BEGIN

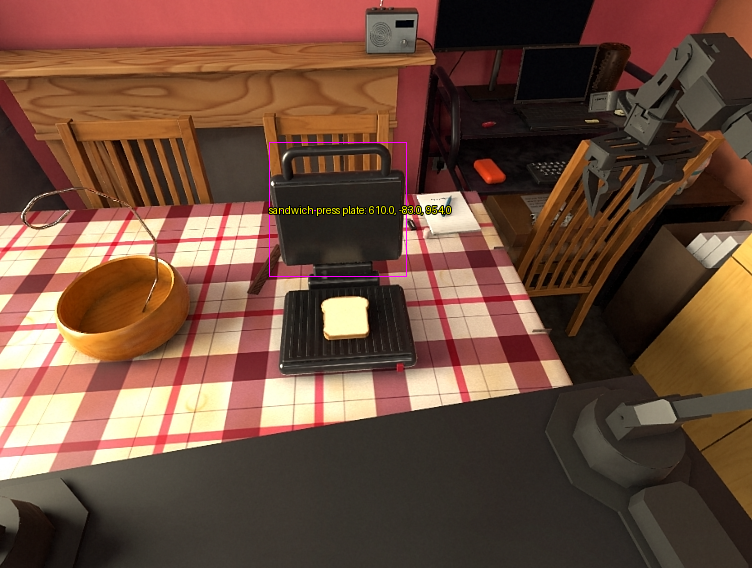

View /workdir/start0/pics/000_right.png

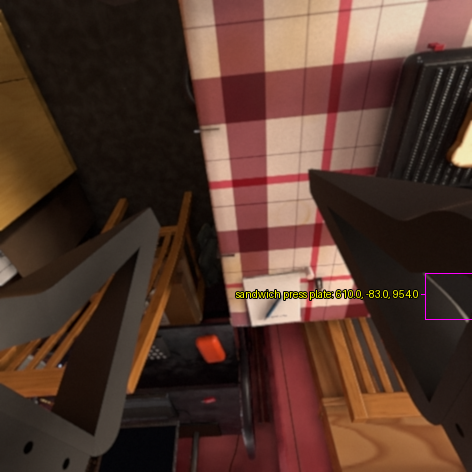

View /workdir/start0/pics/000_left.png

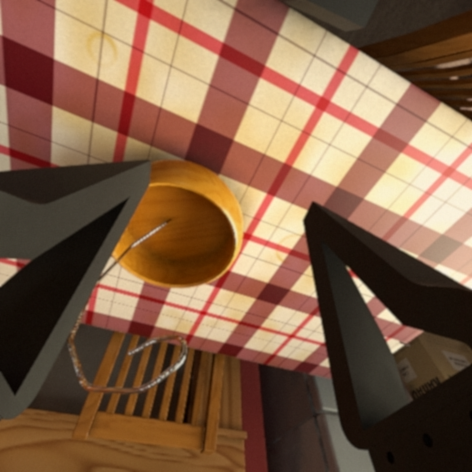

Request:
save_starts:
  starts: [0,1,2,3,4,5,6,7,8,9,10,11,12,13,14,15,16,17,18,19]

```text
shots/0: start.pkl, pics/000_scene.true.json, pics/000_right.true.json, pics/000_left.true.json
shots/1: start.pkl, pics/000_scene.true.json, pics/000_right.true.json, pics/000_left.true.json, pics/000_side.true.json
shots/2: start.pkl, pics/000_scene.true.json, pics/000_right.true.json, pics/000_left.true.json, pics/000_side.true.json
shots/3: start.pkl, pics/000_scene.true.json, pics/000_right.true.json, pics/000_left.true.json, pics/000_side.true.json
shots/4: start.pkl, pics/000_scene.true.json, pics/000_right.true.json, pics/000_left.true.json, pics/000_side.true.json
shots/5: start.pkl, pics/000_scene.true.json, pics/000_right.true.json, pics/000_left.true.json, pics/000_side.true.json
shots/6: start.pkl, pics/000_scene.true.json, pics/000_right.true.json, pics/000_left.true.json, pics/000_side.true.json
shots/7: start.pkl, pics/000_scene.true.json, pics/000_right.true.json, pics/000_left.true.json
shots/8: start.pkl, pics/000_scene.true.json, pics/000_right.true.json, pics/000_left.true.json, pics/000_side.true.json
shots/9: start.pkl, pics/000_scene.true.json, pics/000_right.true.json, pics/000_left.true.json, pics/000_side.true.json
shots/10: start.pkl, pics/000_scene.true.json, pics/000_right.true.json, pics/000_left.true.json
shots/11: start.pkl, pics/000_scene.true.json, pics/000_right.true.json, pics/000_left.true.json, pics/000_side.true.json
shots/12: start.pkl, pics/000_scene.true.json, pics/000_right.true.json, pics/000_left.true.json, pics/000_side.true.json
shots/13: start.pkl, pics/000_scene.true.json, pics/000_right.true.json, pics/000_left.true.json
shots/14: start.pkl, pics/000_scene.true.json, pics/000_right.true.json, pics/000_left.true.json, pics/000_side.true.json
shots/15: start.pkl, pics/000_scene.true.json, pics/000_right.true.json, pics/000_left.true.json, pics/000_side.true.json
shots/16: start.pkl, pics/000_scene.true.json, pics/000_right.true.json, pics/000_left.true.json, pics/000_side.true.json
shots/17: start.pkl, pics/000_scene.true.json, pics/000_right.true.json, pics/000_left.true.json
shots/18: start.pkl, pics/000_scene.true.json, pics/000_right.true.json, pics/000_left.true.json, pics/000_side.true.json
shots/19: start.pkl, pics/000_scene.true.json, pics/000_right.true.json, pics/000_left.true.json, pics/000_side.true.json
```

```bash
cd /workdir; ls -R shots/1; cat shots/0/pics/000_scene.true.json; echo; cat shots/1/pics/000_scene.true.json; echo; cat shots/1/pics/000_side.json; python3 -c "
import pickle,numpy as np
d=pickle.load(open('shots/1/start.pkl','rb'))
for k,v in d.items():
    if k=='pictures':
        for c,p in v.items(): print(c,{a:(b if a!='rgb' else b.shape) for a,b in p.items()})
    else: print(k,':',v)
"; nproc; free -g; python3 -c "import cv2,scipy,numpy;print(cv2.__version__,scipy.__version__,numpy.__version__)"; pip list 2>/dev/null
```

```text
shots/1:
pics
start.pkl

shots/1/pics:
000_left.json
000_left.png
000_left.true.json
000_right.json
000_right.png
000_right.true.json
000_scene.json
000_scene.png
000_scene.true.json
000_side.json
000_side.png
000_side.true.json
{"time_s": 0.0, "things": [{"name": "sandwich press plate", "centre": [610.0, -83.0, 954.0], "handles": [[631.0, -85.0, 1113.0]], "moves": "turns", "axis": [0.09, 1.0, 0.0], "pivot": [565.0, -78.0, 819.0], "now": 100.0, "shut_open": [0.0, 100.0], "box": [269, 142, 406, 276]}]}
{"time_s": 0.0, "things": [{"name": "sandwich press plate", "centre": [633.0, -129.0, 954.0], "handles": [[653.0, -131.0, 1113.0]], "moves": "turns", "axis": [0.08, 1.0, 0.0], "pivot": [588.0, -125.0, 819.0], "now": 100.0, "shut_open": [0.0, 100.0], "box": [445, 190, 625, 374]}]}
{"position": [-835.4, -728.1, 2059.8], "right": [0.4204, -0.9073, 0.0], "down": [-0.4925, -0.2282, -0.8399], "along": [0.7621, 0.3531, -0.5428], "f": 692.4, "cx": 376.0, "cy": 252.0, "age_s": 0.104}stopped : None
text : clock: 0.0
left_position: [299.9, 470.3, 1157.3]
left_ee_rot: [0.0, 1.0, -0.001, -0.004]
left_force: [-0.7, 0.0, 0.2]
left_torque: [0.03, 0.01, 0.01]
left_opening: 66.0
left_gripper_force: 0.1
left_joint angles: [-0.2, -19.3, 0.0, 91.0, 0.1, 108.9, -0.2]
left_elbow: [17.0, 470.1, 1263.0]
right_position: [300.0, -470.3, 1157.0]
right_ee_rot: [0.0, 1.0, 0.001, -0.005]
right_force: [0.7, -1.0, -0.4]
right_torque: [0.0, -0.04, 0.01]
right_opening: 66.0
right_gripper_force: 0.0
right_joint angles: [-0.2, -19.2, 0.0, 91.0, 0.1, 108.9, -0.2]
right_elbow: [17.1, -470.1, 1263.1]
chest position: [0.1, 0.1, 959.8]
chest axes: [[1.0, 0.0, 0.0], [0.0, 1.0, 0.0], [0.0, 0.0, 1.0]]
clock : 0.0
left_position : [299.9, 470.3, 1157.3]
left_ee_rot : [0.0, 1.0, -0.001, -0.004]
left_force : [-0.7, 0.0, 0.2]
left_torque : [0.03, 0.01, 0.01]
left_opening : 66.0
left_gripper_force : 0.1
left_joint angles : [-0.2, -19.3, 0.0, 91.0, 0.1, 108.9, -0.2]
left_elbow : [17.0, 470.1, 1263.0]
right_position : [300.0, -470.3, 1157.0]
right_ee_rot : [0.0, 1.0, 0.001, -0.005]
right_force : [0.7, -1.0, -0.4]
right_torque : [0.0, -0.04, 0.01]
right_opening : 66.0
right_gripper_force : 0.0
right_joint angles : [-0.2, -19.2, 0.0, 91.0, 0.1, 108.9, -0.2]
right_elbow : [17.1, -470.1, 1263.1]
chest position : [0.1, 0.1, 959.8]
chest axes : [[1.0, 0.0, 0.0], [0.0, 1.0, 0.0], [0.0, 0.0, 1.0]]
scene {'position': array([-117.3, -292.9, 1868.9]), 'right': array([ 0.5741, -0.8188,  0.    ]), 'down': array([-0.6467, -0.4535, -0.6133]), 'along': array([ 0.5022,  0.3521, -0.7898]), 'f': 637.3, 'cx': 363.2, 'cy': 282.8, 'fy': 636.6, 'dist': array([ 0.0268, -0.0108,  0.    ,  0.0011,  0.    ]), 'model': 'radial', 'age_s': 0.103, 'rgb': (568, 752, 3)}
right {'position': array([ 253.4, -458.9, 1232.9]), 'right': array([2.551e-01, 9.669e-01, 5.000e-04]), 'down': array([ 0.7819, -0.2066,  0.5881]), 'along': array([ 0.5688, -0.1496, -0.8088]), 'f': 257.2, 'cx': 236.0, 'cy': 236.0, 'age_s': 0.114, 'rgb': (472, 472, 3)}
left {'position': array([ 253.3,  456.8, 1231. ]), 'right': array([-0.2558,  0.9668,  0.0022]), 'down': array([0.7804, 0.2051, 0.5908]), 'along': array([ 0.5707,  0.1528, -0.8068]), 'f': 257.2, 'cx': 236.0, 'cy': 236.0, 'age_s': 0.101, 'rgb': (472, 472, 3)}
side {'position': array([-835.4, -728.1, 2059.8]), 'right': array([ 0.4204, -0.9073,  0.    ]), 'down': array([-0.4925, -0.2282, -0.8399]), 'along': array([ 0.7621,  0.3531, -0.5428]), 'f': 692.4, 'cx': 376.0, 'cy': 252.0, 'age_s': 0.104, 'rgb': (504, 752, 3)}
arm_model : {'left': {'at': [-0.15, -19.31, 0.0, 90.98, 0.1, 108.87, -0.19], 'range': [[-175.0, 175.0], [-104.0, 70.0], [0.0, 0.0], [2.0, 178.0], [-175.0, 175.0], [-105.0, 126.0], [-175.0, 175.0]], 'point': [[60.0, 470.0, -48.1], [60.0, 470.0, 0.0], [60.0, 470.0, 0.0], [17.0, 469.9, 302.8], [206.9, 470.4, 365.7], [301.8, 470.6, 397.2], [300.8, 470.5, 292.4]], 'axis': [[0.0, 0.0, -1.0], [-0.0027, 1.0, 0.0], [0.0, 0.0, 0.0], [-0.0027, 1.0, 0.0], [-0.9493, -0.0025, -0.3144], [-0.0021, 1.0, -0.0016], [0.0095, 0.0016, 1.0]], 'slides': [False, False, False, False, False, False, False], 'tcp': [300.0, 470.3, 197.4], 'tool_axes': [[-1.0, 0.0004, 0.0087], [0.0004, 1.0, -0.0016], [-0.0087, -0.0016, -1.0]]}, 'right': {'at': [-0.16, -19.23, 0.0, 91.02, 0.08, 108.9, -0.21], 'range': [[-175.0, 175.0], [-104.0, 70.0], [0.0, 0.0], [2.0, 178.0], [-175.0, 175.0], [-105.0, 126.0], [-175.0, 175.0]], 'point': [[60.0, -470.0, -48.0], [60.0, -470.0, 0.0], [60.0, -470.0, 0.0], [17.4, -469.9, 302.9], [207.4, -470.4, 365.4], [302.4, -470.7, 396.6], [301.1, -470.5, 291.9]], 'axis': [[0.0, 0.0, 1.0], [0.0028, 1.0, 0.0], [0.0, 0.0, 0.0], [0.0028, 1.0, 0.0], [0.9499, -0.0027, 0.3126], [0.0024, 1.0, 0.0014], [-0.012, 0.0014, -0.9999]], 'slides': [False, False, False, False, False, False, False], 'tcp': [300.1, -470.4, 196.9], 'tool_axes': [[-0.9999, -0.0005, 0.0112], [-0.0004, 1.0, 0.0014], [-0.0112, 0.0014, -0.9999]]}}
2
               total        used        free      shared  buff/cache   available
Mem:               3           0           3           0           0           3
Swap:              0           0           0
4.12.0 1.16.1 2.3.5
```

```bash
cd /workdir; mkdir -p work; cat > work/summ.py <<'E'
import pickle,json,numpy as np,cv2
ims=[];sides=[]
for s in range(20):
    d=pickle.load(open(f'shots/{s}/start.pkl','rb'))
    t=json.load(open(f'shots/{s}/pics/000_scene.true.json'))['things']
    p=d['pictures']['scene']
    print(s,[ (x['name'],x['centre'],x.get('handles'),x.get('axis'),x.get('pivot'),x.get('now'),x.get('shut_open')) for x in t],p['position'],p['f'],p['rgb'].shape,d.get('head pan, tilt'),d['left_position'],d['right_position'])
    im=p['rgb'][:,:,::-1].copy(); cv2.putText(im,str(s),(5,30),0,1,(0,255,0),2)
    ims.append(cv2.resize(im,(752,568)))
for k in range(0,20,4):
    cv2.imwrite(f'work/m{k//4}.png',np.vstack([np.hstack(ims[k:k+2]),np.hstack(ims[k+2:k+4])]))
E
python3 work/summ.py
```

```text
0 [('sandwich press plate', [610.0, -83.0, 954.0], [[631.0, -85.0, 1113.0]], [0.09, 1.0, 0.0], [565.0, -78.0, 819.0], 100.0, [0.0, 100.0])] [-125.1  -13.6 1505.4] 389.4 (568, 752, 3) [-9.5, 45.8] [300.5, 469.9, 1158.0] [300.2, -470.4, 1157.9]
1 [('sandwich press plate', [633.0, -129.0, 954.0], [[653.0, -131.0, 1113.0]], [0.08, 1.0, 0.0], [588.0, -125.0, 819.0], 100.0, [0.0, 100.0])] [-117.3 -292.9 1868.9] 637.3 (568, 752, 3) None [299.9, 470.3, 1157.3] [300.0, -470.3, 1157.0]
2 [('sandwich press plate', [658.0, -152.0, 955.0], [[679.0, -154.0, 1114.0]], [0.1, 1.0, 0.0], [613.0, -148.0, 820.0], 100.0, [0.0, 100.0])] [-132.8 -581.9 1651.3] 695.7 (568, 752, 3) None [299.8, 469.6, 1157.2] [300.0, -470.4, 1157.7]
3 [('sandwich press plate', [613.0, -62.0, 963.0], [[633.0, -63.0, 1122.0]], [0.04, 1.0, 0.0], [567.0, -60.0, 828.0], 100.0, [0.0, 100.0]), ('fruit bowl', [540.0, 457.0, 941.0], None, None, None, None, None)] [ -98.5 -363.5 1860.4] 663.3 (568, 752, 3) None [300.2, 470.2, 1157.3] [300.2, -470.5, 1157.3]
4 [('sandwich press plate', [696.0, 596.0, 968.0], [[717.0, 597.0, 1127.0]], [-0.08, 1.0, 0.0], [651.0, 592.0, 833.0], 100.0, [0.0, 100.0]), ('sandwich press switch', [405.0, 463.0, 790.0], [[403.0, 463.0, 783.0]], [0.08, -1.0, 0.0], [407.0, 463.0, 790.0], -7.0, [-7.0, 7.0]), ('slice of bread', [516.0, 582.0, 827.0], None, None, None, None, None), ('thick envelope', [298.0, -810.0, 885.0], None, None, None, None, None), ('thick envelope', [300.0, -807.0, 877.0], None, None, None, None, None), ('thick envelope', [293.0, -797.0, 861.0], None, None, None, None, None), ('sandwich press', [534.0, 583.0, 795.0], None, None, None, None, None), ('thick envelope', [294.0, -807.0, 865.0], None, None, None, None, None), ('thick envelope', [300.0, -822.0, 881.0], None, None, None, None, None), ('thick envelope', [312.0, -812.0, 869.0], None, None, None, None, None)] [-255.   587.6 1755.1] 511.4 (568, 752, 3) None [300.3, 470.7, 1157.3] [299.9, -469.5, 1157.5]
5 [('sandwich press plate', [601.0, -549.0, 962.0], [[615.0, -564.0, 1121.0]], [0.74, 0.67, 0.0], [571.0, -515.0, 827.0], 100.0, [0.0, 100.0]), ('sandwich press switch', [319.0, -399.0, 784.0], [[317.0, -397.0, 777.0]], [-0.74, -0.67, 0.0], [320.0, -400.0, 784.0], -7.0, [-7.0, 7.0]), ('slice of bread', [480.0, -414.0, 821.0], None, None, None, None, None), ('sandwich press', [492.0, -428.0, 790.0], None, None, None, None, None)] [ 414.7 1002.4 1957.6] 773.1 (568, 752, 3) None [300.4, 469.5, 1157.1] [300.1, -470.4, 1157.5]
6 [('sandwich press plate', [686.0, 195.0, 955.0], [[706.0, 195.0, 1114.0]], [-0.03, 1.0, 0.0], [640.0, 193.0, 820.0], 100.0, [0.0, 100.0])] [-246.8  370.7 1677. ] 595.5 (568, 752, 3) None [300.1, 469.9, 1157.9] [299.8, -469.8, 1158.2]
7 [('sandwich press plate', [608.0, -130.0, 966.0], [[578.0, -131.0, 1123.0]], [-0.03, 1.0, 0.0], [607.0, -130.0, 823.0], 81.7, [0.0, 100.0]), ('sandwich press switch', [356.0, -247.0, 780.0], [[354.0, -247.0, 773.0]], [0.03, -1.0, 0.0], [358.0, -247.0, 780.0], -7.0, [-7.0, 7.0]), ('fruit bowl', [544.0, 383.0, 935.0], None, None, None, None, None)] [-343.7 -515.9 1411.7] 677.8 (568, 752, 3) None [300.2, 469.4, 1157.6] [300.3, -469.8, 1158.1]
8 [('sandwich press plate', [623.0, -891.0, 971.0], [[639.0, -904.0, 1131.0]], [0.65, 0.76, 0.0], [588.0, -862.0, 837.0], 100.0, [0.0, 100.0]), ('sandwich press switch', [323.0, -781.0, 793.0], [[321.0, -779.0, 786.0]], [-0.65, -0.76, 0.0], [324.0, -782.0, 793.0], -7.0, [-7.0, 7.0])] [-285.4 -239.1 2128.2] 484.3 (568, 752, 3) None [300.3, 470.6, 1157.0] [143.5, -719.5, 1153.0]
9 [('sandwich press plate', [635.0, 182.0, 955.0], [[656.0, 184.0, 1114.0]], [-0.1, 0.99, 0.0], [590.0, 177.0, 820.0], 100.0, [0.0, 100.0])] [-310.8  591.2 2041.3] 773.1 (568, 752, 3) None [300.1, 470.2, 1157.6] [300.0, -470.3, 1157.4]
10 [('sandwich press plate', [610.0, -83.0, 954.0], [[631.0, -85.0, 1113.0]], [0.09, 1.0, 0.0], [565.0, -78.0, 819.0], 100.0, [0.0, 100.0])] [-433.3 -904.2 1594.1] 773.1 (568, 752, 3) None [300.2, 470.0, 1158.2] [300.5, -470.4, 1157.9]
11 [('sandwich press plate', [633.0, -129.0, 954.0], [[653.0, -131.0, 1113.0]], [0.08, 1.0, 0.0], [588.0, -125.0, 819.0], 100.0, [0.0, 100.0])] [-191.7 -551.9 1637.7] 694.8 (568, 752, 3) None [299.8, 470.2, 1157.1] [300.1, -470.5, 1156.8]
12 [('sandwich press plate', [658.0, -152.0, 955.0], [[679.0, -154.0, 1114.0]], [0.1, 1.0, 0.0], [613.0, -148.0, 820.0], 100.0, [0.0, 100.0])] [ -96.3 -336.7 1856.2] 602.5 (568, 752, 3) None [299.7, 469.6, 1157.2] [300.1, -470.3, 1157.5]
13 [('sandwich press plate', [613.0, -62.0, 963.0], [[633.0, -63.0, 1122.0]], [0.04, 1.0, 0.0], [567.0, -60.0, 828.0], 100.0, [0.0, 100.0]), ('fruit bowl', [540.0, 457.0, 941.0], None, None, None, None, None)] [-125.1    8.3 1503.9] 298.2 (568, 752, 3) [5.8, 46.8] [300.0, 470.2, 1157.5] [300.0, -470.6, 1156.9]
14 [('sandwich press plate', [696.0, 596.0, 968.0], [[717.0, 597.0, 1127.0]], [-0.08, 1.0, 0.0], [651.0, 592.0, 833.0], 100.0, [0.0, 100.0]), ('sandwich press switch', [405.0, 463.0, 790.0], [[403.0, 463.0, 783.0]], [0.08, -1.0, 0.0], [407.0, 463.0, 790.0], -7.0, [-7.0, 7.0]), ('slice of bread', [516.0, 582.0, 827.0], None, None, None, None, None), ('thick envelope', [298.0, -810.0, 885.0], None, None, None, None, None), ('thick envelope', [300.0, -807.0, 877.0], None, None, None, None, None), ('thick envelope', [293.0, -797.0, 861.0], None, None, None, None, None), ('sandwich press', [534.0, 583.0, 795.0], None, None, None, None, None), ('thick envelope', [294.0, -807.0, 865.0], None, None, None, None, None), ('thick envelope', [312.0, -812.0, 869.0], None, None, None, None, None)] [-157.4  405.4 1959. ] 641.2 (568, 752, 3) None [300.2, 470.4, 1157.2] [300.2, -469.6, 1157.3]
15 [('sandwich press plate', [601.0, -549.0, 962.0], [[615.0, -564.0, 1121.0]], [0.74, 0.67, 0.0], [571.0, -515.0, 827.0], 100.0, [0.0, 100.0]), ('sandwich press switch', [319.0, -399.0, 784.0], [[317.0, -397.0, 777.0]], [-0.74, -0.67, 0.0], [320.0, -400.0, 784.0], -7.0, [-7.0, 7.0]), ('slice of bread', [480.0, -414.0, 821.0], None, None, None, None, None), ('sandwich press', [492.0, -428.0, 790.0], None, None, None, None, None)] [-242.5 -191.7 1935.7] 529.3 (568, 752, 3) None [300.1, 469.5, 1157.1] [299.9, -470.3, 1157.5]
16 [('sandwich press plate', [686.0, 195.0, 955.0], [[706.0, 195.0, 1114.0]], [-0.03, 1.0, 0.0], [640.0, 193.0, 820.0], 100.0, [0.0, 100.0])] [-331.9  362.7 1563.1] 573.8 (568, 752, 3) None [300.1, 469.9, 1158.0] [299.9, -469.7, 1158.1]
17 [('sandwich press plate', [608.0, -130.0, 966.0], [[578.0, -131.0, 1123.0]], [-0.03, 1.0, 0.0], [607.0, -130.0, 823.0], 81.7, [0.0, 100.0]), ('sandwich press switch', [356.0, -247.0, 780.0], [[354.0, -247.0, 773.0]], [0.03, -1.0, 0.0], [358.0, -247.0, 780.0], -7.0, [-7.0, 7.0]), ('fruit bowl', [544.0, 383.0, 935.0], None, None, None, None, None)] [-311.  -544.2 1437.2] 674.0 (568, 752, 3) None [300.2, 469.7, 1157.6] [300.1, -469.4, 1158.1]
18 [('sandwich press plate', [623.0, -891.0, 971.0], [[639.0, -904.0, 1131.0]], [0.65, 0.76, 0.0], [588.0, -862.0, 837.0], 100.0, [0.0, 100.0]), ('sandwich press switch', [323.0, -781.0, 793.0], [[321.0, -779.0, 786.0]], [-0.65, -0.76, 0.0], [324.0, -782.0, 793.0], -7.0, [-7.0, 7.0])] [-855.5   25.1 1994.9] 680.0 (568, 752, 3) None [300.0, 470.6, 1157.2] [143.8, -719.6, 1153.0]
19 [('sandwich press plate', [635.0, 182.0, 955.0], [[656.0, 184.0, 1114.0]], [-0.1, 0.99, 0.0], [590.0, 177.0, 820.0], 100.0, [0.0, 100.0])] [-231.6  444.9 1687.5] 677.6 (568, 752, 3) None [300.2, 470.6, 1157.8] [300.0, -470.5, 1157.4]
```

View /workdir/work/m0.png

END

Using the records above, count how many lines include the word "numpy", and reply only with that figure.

3